What It Takes To Navigate A Complex Market As A Small Company

But having a larger portfolio is also an important risk-management strategy, NeuClone’s business development expert Wakim explained. It’s no secret to any company pondering entering the biosimilar space that it’s going to be a long and potentially uncertain journey to market (depending on the originator). Those in business development, including Wakim, are given the not-so-easy task of keeping tabs on the ever-changing market. While some molecules may seem like a valuable asset for a company at the start, the market may shift to make the arduous task of biosimilar development less feasible — especially for a smaller company with limited resources. Hence why Wakim pointed out the benefit of having a wide pipeline of products in various stages of preclinical and clinical development.

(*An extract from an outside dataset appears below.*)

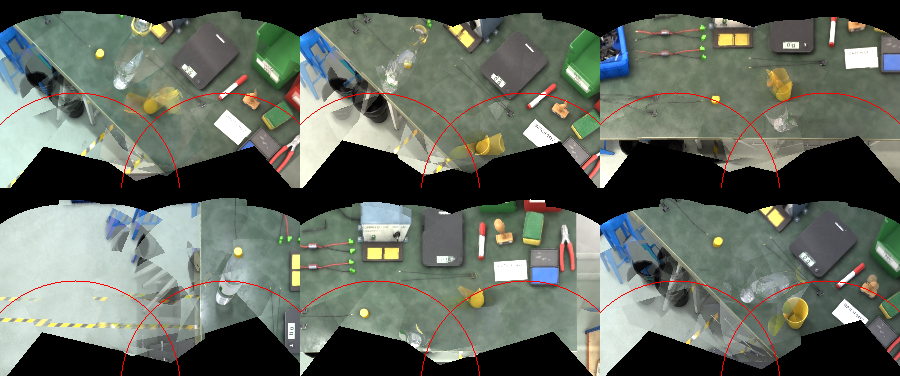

“It’s important that you’re not tethering too many resources into just one or two products,” he shared, “especially, if, down the line, that product faces market difficulties or will not provide the appropriate returns.”

The work being done to analyze product/market opportunities also plays a big role in the company’s clinical development strategies. For instance, as Wakim explained, a company’s clinical development plans can have broader implications for its market launch. This is why the company chose to launch its phase 1 clinical trial in Australia with three arms to include the U.S. and EU comparator products. “We chose to leverage the single, pivotal PK studies for the global market, not just the U.S., the EU, or the Western world,” he added. “Our clinical design is in place to ease our entrance into the markets in which we’d like to launch our products.”

I appreciated Sunstrom’s level-headed look at the current landscape for a small company trying to make it in what is not, traditionally, a cost-effective development model. “It can be incredibly tough for a small company to do it all in biosimilars,” she said. “Everything is expensive, even when you do it by yourself.” And in this current environment where you have large, financially robust companies investing in biosimilar development, it’s easy for production efficiency to fall by the wayside.

In its earliest days, NeuClone was one of the only companies openly stressing the costs of developing biosimilars. Many companies investing in biosimilars jumped into development with no-holds-barred, spending millions on over-the-top, elaborate clinical studies. (If you look at some of the earliest FDA assessment reports for biosimilars, it’s stunning to note just how much effort went into providing additional clinical evidence.)

Sunstrom attributes the company’s ongoing success with its continued efforts to promote greater efficiency in biosimilar development, especially as conversations globally begin emphasizing overall sustainability.

“When we started, cost of goods was never discussed, but today, it’s one of the first questions we receive from partners,” she said. “I think our early and sustained focus on cost and affordability — which was borne out of necessity as a small company — has helped us survive and remain competitive.”